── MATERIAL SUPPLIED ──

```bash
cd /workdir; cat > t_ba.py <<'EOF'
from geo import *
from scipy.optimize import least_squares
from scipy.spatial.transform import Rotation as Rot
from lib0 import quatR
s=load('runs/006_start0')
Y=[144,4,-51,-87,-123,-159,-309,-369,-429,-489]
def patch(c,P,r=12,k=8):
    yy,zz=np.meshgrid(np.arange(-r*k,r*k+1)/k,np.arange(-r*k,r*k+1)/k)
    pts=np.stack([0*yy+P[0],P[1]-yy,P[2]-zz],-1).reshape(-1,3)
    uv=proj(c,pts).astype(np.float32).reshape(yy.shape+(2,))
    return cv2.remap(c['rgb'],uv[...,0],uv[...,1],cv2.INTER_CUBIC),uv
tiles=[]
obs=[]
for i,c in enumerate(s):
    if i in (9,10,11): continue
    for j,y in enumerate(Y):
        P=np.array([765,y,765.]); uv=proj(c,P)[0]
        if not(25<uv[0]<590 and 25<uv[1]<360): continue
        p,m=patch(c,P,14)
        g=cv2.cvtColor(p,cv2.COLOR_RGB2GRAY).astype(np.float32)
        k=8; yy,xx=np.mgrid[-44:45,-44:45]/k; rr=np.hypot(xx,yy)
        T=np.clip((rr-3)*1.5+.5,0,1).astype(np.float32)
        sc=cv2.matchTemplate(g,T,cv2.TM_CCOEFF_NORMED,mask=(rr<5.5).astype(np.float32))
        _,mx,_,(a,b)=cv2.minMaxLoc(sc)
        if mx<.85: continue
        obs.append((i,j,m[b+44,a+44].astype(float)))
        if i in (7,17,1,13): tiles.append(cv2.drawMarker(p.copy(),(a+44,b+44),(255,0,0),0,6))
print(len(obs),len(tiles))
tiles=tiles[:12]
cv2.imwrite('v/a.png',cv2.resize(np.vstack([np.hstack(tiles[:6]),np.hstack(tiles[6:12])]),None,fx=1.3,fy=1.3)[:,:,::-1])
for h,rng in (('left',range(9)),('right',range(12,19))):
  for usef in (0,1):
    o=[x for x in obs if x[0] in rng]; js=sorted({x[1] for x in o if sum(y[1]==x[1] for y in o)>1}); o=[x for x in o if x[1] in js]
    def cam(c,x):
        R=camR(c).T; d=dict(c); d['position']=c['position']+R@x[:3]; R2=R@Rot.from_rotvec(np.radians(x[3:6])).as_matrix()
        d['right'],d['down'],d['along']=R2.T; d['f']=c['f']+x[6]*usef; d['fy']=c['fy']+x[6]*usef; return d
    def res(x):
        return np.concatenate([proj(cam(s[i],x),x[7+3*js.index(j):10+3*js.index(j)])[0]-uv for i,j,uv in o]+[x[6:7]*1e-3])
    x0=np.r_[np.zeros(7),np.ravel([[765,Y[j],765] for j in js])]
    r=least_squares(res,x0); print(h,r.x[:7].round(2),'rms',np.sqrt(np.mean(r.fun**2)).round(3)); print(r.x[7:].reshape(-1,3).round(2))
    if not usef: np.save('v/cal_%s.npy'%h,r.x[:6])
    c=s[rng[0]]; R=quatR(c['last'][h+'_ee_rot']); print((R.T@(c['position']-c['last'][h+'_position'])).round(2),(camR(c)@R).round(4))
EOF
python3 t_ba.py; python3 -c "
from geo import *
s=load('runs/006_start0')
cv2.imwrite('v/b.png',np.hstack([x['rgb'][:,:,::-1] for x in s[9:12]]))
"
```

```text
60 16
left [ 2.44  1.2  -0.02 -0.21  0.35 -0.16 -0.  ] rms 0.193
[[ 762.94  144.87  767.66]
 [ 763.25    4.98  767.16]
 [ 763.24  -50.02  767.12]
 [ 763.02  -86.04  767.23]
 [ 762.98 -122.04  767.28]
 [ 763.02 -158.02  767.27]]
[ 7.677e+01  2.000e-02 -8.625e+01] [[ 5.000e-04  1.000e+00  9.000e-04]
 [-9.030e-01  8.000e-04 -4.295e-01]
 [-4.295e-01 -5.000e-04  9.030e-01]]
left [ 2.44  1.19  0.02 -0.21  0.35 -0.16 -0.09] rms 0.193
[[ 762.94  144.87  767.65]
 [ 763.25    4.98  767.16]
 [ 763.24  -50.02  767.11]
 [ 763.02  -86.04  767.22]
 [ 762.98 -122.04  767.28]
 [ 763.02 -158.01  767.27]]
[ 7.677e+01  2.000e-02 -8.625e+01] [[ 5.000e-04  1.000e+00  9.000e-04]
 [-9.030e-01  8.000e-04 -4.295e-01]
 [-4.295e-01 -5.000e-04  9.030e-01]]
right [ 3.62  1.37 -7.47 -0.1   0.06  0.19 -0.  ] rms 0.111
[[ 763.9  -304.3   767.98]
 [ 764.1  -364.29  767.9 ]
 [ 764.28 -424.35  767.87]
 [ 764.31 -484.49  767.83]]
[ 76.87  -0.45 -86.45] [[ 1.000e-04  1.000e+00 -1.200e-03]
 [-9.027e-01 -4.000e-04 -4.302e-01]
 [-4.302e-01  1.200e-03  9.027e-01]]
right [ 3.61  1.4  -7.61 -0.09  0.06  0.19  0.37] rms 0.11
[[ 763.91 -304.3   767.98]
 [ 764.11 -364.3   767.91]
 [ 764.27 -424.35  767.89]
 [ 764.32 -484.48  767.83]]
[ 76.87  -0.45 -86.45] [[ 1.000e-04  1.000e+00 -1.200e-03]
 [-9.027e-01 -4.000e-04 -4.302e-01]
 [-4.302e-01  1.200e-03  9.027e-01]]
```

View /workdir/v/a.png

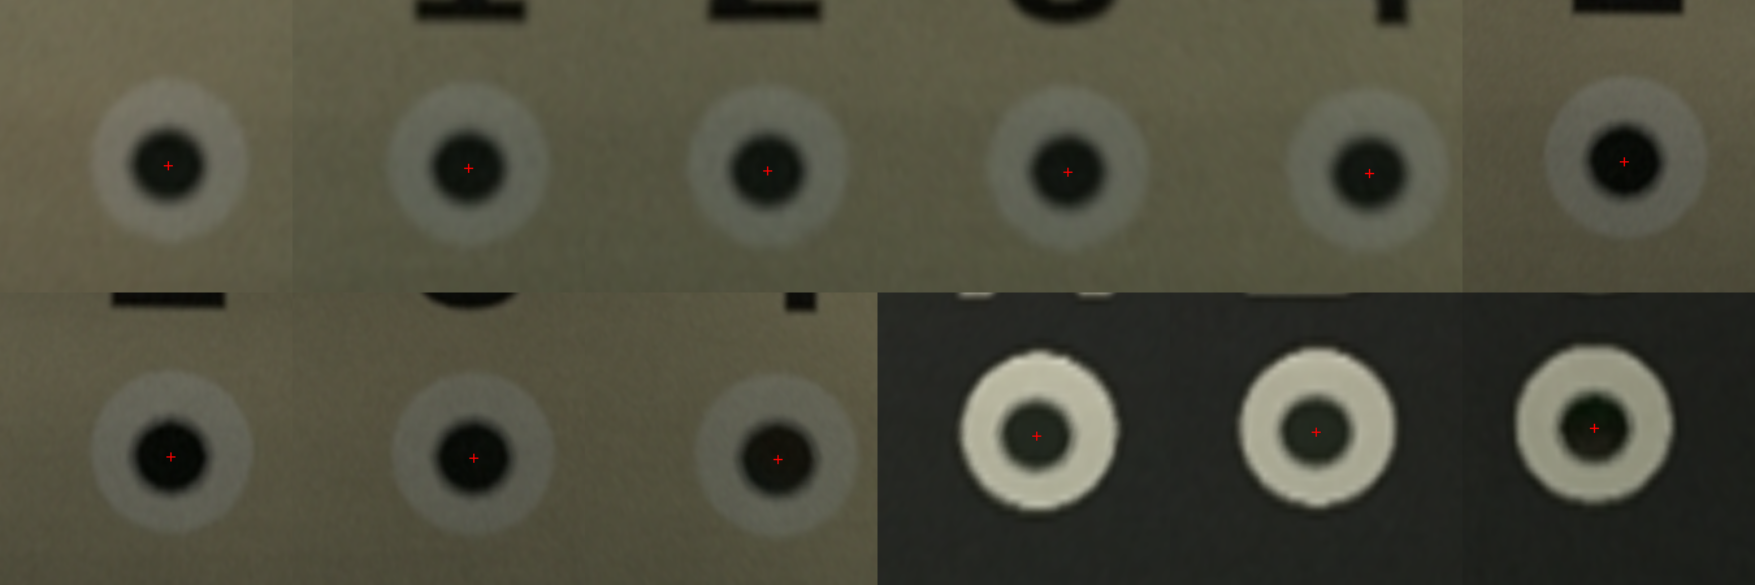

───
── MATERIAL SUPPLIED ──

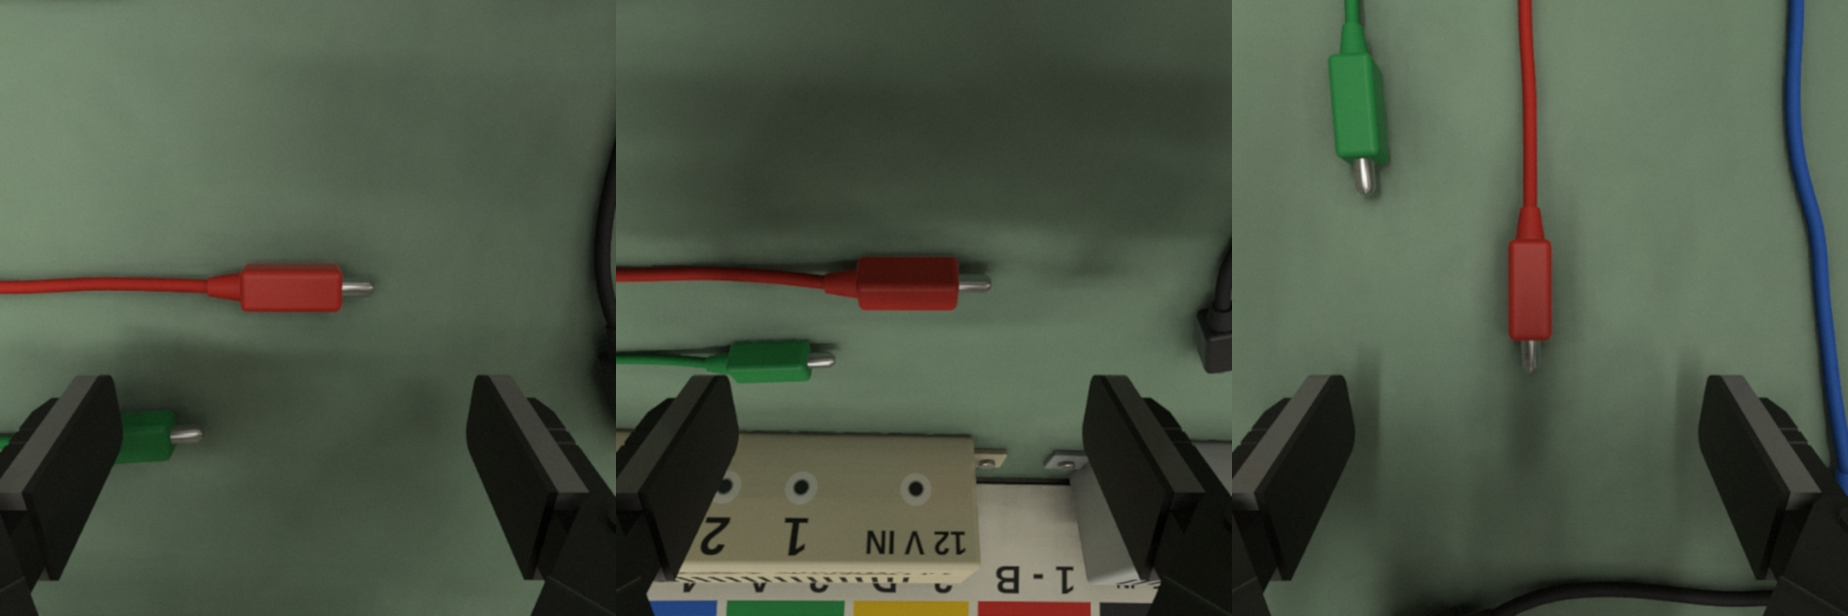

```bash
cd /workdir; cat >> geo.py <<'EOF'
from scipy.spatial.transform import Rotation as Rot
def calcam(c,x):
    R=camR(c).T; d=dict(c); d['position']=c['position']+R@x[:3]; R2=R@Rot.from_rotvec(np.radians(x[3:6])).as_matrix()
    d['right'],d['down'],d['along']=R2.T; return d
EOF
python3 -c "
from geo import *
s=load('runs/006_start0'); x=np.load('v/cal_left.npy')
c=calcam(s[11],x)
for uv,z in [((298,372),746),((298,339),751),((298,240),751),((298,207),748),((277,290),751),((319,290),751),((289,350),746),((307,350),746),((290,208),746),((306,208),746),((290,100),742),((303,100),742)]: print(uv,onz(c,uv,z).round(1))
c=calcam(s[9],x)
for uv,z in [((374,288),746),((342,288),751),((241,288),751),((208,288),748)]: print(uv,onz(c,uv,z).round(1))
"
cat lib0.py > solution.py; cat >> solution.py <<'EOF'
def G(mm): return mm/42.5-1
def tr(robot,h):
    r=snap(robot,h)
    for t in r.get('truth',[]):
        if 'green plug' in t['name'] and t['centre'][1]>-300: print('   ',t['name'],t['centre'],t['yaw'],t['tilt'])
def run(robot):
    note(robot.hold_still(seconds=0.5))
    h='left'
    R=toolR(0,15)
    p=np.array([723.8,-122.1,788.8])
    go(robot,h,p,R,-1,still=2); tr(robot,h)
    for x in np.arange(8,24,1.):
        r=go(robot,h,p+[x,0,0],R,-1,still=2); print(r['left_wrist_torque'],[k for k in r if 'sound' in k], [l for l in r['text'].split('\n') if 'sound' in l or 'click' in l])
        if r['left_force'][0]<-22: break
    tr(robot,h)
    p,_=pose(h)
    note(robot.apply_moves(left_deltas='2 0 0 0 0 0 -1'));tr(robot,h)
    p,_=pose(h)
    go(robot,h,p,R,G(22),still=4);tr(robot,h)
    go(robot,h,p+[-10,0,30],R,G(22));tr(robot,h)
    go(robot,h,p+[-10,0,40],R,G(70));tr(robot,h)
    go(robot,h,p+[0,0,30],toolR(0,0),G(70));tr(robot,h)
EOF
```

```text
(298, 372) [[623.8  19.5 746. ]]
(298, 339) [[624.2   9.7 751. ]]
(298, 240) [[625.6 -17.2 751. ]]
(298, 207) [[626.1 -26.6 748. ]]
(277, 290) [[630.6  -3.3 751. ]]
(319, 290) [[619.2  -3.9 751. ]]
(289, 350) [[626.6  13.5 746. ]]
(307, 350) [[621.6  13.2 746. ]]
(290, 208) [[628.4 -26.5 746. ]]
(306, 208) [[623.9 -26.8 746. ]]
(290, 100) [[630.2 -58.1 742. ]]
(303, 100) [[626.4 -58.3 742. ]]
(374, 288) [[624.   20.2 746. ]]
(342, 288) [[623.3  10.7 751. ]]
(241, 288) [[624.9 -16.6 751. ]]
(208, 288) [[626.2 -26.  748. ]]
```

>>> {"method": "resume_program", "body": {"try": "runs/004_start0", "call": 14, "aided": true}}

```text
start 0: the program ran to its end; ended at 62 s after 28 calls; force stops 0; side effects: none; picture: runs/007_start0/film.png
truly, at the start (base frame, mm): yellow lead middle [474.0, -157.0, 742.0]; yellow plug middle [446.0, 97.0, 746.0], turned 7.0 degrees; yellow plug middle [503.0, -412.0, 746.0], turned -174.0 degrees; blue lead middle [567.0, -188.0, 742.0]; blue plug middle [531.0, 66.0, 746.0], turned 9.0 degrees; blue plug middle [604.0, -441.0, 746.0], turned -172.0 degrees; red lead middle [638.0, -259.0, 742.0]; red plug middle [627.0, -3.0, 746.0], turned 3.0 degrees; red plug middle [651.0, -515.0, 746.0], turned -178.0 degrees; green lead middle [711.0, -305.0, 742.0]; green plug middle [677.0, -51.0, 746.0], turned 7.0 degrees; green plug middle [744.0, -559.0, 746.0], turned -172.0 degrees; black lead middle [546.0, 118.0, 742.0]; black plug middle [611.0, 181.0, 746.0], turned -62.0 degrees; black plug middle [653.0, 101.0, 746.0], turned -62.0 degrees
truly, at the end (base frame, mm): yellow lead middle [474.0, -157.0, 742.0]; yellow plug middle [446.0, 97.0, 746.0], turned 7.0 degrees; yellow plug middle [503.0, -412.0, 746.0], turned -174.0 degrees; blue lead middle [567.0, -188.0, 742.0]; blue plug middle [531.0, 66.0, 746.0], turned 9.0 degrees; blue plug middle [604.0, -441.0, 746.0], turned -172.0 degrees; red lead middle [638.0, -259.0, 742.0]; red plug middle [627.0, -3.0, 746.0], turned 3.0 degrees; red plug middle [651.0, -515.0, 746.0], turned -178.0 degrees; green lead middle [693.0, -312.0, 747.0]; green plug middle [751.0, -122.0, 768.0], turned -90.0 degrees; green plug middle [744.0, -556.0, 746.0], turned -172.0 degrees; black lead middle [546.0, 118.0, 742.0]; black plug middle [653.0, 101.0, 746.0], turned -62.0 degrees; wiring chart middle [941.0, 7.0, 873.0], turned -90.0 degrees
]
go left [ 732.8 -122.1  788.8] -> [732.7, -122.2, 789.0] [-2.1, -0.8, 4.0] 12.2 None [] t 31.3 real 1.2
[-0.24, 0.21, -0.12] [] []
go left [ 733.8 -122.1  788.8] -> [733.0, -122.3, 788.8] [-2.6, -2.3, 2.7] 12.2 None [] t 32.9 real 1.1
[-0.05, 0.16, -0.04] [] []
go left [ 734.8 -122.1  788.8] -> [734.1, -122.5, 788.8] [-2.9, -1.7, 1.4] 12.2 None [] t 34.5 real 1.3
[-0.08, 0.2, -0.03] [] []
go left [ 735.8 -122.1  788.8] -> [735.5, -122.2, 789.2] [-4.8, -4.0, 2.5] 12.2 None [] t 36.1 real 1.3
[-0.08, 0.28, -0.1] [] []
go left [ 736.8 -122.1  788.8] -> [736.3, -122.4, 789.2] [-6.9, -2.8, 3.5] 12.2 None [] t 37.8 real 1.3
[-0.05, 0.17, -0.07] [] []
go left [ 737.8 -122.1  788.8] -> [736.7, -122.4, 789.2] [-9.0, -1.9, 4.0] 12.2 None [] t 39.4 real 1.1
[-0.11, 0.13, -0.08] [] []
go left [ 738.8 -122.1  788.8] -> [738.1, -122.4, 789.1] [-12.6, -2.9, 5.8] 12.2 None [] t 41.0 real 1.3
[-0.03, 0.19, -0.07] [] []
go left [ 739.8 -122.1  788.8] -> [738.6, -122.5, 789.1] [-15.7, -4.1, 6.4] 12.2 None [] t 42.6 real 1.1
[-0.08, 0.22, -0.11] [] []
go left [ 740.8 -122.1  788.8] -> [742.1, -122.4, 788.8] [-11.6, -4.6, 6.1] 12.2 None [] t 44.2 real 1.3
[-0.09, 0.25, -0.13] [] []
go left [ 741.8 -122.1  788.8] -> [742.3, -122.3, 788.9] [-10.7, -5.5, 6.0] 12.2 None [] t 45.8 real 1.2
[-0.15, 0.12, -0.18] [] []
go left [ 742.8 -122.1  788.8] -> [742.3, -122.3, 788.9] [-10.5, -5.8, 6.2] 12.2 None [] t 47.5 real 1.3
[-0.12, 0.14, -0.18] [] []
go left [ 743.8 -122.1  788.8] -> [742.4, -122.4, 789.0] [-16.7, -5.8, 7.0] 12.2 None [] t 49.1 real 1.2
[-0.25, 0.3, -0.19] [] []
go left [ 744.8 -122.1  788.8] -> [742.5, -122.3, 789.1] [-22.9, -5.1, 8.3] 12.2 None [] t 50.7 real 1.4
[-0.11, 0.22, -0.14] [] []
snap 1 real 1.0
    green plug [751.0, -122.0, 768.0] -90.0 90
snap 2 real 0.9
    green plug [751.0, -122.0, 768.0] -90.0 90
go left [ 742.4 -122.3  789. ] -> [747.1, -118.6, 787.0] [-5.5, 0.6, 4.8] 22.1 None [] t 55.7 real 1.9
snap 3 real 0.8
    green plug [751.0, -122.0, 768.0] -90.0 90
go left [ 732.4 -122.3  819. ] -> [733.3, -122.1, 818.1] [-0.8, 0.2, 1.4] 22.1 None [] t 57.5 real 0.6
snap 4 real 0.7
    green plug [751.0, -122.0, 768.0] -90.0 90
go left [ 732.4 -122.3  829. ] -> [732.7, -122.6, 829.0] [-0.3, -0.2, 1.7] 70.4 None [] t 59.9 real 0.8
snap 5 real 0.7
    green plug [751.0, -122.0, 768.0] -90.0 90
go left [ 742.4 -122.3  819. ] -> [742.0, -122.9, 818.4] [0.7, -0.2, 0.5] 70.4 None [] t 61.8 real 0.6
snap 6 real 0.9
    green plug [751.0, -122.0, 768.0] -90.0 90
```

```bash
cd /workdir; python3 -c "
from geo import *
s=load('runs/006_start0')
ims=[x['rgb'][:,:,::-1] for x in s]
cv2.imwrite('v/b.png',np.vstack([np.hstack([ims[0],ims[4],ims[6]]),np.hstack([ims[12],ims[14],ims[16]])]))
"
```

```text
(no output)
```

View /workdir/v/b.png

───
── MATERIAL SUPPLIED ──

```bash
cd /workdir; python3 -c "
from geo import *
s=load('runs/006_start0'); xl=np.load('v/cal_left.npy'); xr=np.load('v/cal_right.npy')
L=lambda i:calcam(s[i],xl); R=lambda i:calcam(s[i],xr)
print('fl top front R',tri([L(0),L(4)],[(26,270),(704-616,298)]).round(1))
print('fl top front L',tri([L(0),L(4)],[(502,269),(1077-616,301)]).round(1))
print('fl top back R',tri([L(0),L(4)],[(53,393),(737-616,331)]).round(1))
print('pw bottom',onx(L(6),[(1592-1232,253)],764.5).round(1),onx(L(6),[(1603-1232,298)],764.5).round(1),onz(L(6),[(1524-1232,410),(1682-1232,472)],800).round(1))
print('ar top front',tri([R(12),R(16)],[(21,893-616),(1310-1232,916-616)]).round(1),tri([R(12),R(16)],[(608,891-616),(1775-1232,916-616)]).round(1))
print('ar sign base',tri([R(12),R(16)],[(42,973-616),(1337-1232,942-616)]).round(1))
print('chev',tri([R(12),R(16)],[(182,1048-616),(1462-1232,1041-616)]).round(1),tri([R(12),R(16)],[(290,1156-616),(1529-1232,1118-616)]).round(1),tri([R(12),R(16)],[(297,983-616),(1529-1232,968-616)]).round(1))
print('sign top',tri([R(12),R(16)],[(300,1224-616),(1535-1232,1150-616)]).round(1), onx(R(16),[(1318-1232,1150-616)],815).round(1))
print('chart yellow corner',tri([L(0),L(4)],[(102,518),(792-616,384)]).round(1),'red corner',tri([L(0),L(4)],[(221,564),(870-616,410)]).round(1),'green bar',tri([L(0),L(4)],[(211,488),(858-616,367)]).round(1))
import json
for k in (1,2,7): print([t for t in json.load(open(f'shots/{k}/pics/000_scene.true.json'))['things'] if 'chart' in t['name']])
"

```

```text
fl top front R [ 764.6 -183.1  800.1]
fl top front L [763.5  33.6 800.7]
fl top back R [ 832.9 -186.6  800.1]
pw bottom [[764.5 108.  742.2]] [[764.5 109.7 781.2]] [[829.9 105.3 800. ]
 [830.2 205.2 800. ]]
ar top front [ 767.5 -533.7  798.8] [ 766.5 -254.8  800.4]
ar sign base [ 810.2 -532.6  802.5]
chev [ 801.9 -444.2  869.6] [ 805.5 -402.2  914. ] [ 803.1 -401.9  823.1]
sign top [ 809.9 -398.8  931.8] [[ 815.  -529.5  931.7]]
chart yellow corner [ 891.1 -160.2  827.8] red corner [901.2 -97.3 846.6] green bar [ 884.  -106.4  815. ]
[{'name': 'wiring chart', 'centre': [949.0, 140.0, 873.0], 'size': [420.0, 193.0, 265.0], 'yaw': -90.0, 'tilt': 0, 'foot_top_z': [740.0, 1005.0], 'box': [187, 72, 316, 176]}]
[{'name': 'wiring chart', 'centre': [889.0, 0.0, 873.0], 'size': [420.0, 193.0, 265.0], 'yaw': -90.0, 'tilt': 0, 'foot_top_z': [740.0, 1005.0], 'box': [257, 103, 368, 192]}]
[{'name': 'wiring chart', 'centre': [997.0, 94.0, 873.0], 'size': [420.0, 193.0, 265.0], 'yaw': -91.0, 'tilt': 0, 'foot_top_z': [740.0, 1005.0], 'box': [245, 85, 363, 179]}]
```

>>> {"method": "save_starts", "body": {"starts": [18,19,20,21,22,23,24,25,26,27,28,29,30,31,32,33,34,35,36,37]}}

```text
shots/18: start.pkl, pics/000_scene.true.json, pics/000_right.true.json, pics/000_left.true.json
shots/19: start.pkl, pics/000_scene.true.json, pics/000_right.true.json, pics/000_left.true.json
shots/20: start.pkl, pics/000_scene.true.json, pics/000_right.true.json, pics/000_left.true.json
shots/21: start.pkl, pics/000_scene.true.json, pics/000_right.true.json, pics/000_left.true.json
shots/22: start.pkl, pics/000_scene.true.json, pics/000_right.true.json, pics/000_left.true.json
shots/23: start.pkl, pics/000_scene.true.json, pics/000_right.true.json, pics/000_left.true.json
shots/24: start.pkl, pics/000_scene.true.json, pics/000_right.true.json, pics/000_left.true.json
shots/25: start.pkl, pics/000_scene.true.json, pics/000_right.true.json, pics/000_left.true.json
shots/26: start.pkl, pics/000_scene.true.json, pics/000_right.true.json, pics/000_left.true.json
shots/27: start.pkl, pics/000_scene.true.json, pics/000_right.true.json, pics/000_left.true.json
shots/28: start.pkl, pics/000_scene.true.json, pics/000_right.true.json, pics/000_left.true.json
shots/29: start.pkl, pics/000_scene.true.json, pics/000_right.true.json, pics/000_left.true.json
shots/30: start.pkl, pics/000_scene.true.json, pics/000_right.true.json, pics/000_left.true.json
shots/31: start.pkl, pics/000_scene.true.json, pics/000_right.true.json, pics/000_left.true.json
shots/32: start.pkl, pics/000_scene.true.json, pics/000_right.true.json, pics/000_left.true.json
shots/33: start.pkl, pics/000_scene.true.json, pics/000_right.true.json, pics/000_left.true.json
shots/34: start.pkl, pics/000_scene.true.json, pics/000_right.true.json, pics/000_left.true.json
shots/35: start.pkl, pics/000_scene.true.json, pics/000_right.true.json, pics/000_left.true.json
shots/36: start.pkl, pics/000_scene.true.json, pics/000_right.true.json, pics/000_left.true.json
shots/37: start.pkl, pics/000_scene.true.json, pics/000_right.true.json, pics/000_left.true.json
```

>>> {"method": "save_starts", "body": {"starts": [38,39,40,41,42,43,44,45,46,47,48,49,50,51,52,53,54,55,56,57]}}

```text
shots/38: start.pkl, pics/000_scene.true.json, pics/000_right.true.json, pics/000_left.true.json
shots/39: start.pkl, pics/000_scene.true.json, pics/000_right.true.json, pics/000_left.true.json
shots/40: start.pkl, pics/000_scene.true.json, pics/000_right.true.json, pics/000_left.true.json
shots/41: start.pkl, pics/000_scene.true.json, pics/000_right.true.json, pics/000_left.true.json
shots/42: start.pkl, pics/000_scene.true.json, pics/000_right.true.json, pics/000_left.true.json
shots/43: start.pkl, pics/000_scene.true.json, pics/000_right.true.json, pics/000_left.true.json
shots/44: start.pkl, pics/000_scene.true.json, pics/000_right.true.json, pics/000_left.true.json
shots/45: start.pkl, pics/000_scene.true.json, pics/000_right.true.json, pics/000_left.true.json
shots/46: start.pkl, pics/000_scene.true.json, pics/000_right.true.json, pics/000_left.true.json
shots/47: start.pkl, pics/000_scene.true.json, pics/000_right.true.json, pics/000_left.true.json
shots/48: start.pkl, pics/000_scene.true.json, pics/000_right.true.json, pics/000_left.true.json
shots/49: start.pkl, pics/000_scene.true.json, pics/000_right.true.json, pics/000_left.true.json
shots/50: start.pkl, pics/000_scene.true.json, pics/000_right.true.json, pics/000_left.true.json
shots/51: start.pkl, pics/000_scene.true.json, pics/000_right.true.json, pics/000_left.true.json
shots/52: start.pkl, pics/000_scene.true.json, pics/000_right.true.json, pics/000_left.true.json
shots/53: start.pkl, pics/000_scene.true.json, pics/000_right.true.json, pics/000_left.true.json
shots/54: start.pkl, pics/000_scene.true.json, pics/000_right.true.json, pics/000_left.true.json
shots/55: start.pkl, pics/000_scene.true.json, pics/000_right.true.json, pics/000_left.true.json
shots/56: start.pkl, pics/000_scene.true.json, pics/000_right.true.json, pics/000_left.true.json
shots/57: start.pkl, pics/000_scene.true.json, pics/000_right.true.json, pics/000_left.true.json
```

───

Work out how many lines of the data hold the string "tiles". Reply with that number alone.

5